Update following rebuttal: I thank the authors for their thoughtful reply to my question. I still believe this is a good paper, but the discussion with other reviewers and a second read have convinced me that it has its limitations. I have therefore adjusted my score slightly downwards. ----- The authors present a method of penalizing mutual information between a representation and confounding variables in the context of variational autoencoders and variational information bottleneck. This corresponds to a principled, data-driven way of encouraging invariances in the representation which encode confounding variable identity. From what I can tell, the presentation is clear, connections to related work are sufficiently covered, results appear convincing. Good theoretical work! The biggest drawback of the paper in my mind, and what limits the generality/relevance of the paper, is the assumption of Gaussian encoders, which appears to be necessary to approximate the KL divergence in eq. (18), as described in section 2.1.1. Can the authors say something about how this might generalize to other choices of distributions? A small nit: equation 8 contains a sign flip.

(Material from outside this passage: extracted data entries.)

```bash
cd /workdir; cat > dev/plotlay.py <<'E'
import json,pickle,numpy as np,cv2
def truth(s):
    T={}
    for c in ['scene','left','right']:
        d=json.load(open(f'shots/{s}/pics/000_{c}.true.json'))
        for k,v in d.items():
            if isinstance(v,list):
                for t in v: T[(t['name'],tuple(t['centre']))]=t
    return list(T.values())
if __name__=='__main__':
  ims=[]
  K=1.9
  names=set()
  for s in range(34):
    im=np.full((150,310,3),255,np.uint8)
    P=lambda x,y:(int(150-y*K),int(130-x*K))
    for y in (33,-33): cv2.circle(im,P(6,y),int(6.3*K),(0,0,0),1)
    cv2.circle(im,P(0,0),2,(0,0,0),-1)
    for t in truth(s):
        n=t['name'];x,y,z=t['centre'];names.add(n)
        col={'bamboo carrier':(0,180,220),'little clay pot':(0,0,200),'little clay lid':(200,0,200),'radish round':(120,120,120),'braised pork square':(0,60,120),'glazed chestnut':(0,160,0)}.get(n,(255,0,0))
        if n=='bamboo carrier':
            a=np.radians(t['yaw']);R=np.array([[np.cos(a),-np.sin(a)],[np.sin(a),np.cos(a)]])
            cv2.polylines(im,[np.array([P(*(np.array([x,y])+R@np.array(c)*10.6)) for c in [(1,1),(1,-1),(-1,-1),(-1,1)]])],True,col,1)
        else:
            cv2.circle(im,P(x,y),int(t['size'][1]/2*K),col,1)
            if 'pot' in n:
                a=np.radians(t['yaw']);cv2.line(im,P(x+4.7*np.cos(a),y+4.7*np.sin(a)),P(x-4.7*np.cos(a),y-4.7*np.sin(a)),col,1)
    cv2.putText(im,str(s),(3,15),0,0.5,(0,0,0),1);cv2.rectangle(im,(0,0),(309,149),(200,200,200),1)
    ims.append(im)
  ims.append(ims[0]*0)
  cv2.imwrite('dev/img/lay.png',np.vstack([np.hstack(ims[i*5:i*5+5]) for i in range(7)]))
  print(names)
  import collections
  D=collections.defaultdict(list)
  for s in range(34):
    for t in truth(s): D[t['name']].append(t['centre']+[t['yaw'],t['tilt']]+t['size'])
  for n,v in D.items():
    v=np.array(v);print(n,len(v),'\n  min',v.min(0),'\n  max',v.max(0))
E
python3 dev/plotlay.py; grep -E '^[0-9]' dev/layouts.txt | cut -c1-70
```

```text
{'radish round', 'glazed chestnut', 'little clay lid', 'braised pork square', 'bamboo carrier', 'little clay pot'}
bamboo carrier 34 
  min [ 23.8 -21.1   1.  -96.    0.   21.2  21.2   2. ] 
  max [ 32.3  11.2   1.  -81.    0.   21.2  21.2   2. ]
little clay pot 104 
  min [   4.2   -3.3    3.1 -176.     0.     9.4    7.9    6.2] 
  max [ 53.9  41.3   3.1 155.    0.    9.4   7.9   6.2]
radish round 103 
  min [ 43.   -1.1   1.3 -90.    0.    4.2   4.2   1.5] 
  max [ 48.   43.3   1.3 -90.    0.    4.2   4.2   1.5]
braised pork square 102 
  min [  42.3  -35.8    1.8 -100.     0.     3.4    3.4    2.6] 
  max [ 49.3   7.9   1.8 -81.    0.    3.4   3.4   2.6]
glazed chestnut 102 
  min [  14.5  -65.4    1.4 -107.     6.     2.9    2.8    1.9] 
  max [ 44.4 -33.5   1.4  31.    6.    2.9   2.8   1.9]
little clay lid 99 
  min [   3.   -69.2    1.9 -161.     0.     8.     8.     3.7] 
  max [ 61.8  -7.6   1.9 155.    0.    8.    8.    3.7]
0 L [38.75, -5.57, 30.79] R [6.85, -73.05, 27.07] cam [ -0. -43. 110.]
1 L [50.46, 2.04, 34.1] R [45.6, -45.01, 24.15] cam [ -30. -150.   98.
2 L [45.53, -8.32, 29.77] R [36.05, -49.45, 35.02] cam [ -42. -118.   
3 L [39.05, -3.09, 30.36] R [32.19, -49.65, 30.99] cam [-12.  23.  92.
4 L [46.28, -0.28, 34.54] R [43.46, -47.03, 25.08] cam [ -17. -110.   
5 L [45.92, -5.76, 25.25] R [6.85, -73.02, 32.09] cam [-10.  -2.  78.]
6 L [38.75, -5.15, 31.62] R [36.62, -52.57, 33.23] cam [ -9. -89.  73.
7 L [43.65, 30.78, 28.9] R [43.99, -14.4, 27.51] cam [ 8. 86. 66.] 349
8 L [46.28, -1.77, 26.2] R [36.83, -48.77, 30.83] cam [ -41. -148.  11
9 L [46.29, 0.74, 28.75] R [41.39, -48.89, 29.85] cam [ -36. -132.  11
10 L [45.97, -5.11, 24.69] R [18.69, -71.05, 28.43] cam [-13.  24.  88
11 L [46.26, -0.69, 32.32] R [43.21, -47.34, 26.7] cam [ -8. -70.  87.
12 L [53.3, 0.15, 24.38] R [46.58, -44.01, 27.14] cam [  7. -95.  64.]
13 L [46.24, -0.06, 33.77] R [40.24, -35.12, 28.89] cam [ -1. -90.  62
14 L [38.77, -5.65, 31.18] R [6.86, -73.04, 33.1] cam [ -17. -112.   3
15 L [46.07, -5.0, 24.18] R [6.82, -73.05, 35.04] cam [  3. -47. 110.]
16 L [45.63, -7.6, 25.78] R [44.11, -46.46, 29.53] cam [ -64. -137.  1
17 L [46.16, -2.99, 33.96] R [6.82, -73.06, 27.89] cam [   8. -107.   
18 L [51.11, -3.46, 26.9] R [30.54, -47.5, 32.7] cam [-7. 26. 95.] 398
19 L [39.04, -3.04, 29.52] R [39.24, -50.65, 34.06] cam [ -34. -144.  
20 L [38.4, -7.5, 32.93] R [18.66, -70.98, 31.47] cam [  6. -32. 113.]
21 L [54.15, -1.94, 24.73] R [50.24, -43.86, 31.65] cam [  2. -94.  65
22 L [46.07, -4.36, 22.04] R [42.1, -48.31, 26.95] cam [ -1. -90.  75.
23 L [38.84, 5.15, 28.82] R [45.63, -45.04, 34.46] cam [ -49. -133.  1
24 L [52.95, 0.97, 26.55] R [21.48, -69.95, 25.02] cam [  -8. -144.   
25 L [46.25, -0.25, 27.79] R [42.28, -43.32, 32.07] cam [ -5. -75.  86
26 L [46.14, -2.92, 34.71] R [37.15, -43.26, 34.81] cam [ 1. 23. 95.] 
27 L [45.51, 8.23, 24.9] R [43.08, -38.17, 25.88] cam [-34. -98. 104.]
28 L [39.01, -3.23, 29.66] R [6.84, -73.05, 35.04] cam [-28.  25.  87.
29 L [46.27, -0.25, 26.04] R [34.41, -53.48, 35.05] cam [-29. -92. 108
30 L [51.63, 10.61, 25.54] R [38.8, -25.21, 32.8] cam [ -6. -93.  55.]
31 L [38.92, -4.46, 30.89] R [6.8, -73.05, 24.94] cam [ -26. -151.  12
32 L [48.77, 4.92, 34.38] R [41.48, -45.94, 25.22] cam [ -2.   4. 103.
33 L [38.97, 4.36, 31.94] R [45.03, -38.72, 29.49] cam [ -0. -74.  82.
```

The paper studies the timely and extremely relevant problem of learning invariant representations for data. In contrary to the main stream of works in this area, it does not consider an adversarial training approach, and this is refreshing! Instead, it proposes to solve an information-theoretic objective, which proves to be competitive and even better that state-of-the-art adversarial approaches. In more details, the authors derive a useful upper-bound on the mutual information, that can be nicely integrated in the VAE or VIB frameworks. This derivation is essentially the main contribution of the paper, and it provides an elegant and generic framework for learning invariant representations. The paper is generally well written, even it is quite dense and probably too detailed at places, like in Section 2. This sort of leads the reader to lose the main intuition behind the proposed framework. The experiments are generally well chosen, and the visualisation of Fig 2 is pretty interesting and original. The results are however not always fully convincing (see for example the German dataset in Fig 1), but it does not critically reduce the quality of the paper and the proposed ideas. Suggestions: - the title 'evading the adversary' is a bit misleading: what is done in the paper is actually learning invariant representations... - while there is an attempt to stay generic in the presentation of the framework, it sometimes leads to confusion: in particular, the mix between fairness ideas, and more classical invariant representation learning objectives is sometimes confusing (like in the related work section, and in the experiments). Overall, the paper addresses a timely problem, with a new approach, based on information theoretic concepts and bounds on the mutual information. These ideas are integrated into classical learning architectures, and leads to competitive results.